Xiaomi, the world’s third largest unicorn, is set to become one of the highest-valued listed companies in Hong Kong after it raised HK$37 billion ($4.7 billion) from its highly-anticipated initial public offering on Friday.
The Chinese smartphone manufacturer is officially valued at $53 billion after it priced its 2.18 billion-share deal at HK$17, the lowest end of its HK$17 to HK$22 indicative price range.
At $53 billion, Xiaomi will be Hong Kong’s sixth-largest public company behind Tencent, China Mobile, AIA, Postal Savings Bank of China and CNOOC.
Beijing-based Xiaomi was able to collect sufficient demand for its mega IPO despite deteriorating market sentiment. Hong Kong’s benchmark Hang Seng Index lost 4% since Xiaomi’s IPO launch on June 21 and fell to its lowest point in nine months as fears of a China-US trade war continues to weigh on the market.

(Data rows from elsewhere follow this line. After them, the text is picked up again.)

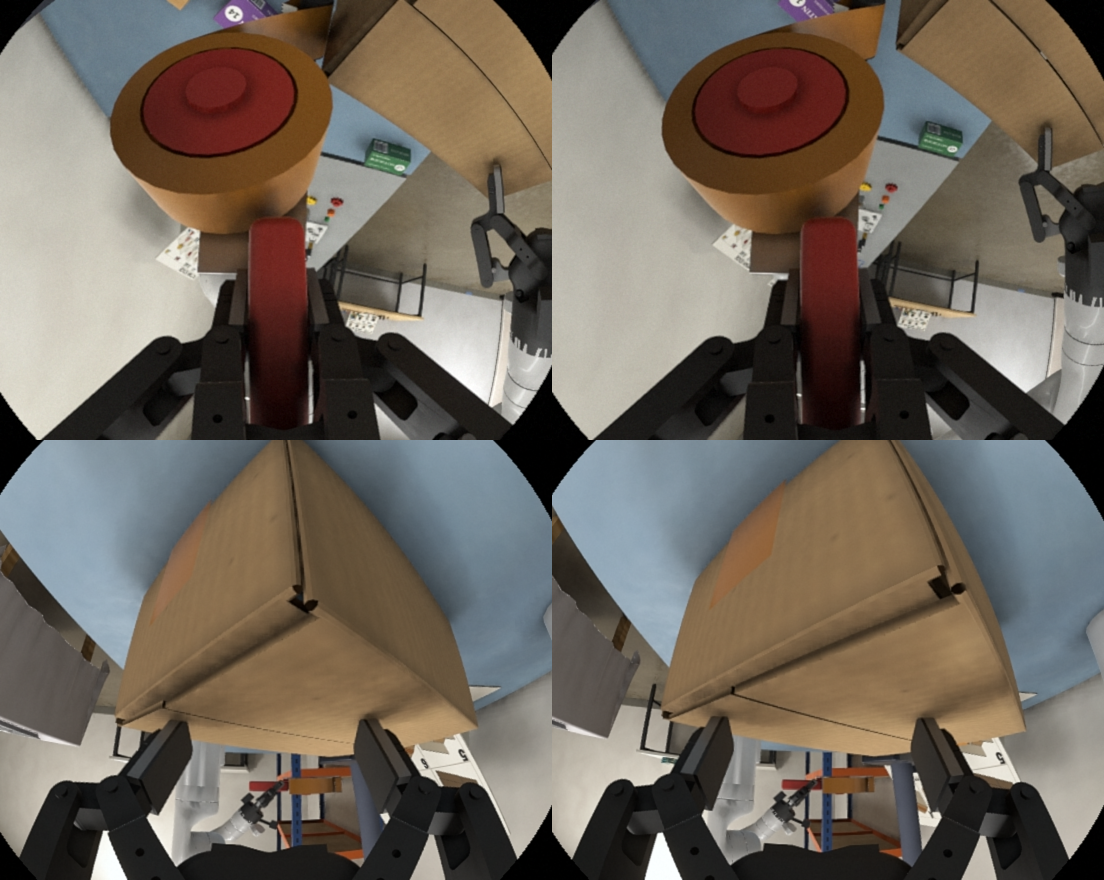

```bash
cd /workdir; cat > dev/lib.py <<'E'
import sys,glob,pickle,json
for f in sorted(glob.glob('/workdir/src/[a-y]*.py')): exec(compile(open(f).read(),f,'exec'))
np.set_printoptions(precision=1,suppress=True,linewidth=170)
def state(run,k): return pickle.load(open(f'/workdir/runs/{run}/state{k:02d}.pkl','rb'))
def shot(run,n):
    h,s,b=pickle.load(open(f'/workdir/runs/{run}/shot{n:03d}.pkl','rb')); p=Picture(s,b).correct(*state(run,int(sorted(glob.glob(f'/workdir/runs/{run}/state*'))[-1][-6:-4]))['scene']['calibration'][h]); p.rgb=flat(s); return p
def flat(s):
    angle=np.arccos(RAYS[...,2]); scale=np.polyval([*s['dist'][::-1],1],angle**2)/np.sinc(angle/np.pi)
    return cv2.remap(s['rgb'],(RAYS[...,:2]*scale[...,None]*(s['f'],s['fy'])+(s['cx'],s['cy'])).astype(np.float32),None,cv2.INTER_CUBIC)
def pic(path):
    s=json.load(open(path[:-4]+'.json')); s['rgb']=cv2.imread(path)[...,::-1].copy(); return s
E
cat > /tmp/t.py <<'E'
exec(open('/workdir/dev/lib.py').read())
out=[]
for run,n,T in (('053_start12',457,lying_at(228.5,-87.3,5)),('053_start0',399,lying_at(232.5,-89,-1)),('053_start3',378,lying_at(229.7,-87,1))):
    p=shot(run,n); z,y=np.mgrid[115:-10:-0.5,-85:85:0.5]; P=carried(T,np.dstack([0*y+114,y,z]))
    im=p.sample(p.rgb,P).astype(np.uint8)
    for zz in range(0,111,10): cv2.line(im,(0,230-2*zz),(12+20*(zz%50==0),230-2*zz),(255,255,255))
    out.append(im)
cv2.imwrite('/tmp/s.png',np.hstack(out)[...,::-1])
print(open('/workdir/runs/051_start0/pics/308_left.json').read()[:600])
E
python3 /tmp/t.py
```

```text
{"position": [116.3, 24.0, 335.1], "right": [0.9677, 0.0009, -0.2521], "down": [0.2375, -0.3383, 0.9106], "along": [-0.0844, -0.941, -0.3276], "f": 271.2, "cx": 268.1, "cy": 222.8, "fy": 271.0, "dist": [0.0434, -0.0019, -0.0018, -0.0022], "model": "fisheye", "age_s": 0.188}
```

Still, in one sense, Xiaomi’s successful listing is a joy to behold for Hong Kong’s equity capital markets. In particular, the company admitted only $548 million worth of cornerstone investment (11.6% of total IPO size), a very rare case for cornerstone-heavy Hong Kong IPOs and suggests Xiaomi’s IPO has largely gone through an effective price discovery process.
Xiaomi’s decision to call off its mainland listing through issuing China Depositary Receipts (CDR) is a good news for the Hong Kong Stock Exchange since it will be the sole exchange for Xiaomi shares to be traded.
All eyes are now trained on how Xiaomi shares will perform on its debut on July 9.
For Xiaomi, a strong debut is needed to boost its valuation before it returns to China for the CDR issue. Many equity analysts believe the plan was postponed because Xiaomi was keen to ensure its CDRs trade well after a solid Hong Kong IPO.
For investors that have subscribed to Xiaomi’s IPO, the low-end pricing should provide some comfort since the chance of a big drop in value is considerably lower.
Still, some equity analysts argue that even at the low-end Xiaomi’s valuation is hugely inflated against its core business of smartphone manufacturing and sales, which has limited room for growth both in terms of volume and margin.
Throughout the IPO marketing process Xiaomi has repeatedly stressed its vision to become a leading internet company while shrugging off the image of a pure hardware manufacturer. It is diversifying its products into home appliances and hopes to generate more income from internet-of-things (IoT) applications in the future.
Investors that consider Xiaomi as an internet company would find the valuation less stretched than many believe. The company, while still making a loss last year, has priced its shares at 39 times estimated earnings this year and 23 times next year's figures, which are fairly in line with some of China's fastest-growing tech companies.
Xiaomi’s post-listing performance may also offer hints as to how public investors value companies with different voting rights. It is set to be the first company to list under Hong Kong Stock Exchange’s weighted voting right structure.
Another point of discussion is whether Xiaomi will be included as a constituent of Hong Kong’s Hang Seng Index in the future.
Despite being the sixth-largest listed company, Xiaomi will not be included in the blue-chip benchmark index as the index compiler said it will need more time to evaluate companies with different voting rights. Still, Xiaomi is eligible for the broader Hang Seng Composite Index.
Joint sponsors of Xiaomi’s IPO are Goldman Sachs, Morgan Stanley and CLSA.
Joint global coordinators are JP Morgan, Credit Suisse, Deutsche Bank, CICC, ABC International, BOC International, CCB International, CMB International and ICBC International.
Joint bookrunners are AMTD, Bank of America Merrill Lynch, BNP Paribas, China Galaxy International, China Merchants Securities, Citi, Futus Securities, Guotai Junan, HSBC, UBS and Zhongtai International.